第85話 手のひらの上
粘液物が付着した食器をひたすら綺麗にしていく。泡が溜まっている桶の中に次々と投入される皿は洗っても洗ってもキリがない。ノアは三百人以上いる使用人達が食べ終わった後の、汚れた皿を全て押し付けられたのだ。だがそれだけではない。厨房の掃除や食材の調達までもノアの仕事になっていた。使用人達は、必死こいて手を動かしているノアを見て嗤っている。しかしそれを条件に、ノアも厨房を使わせてもらえるのなら安いものだ。すると新たな皿がノアの元に運ばれてくる。ノアはまた乱暴に桶の中に皿を突っ込まれると思い、水飛沫が目に入らないように構えていたのだが、桶の中に皿が入れられることはなかった。ノアはそれを不思議に思い、皿を運んできた使用人の顔を見上げた。
「……あ、あの。……その」
その使用人はノアが罪人と仕立て上げられた原因でもある少女だった。その少女は兎の耳をぺたりと伏せて怯えたようにメイド服のエプロンをぎゅっと握りしめていた。
「本当にごめんなさい!」
少女は頭を勢いよく下げた。顔を上げた時には目は涙で揺れ、罪悪感で胸がはち切れるのを堪えるように胸を押さえている。
「……謝って許されることじゃないのはわかってます。 でも、それでも……。本当にごめんなさい」
ノアは懺悔する少女の姿を、透明な瞳にしばらく映していた。

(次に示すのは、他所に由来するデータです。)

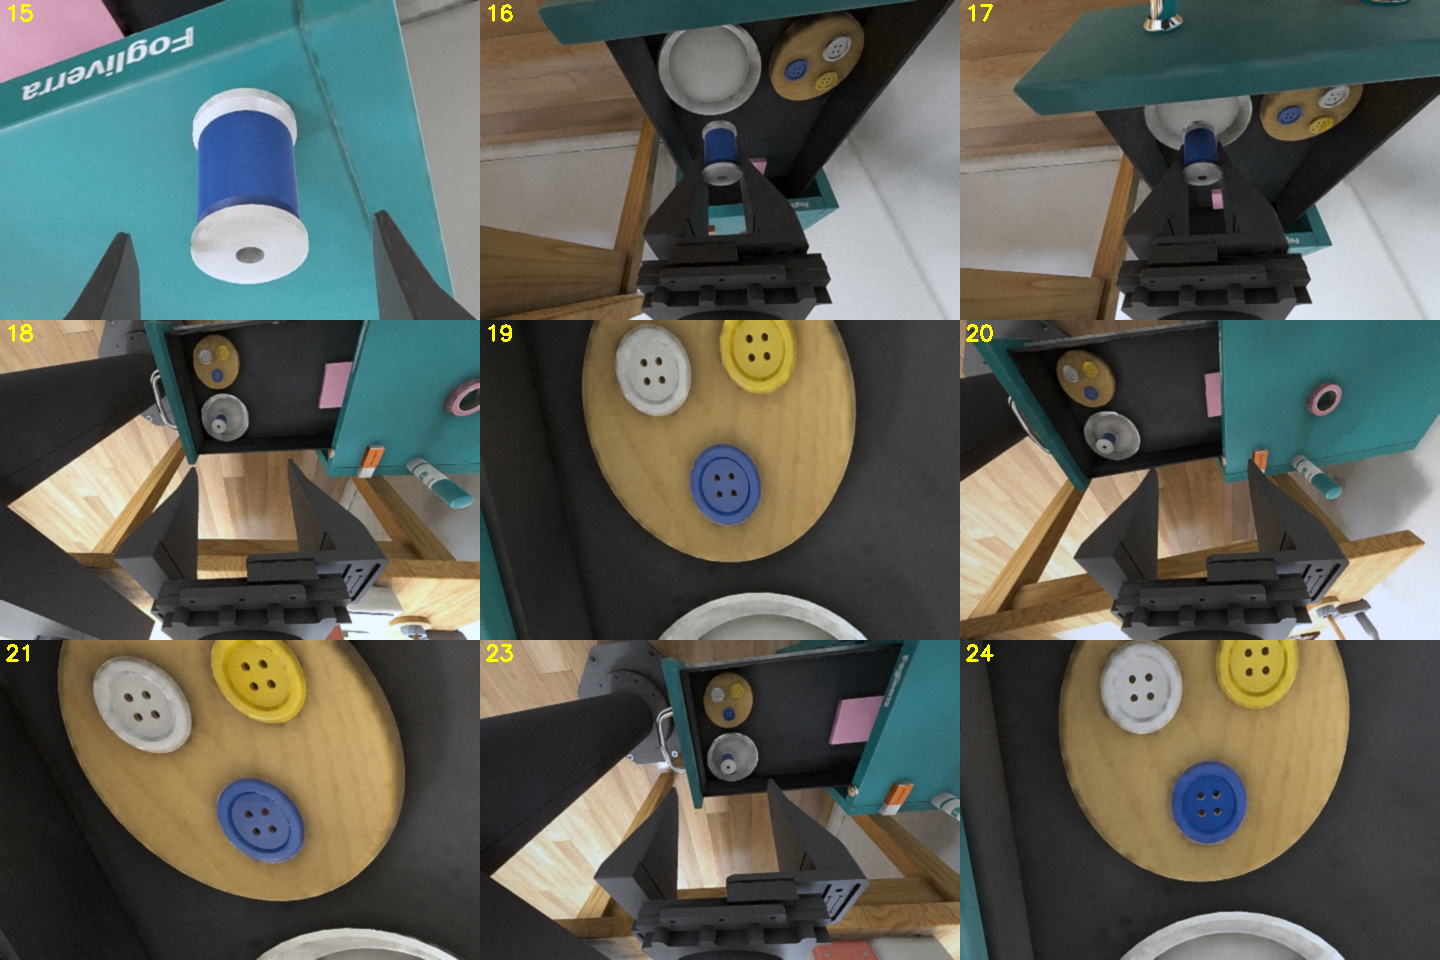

確かに罪人のレッテルを貼られたせいで周りには軽蔑されたり拒否される事がほとんどで、城で暮らすには不便な事が多い。だがその事に怒りは感じていない。ノアにとって、その程度のことで怒りを覚える気にもならない。こんなのは不幸でも何でもないのだ。ノアは視線を外してまた手を動かし始める。
「別に気にしてないですよ」
「そんな。……そうですか、わかりました」
本人が気にしていないと言うならこの問題はそこで終わりだ。少女もそれを理解したように唇を噛んで引き下がる、ことはしなかった。
少女はノアの隣に腰を下ろして桶の中に手を入れる。皿洗いを手伝おうと言うのだろう。だがこの水は使用人達がノアのために用意した水だ。外の水と変わらない冷水で、少女はすぐに痛みを感じて顔を歪めた。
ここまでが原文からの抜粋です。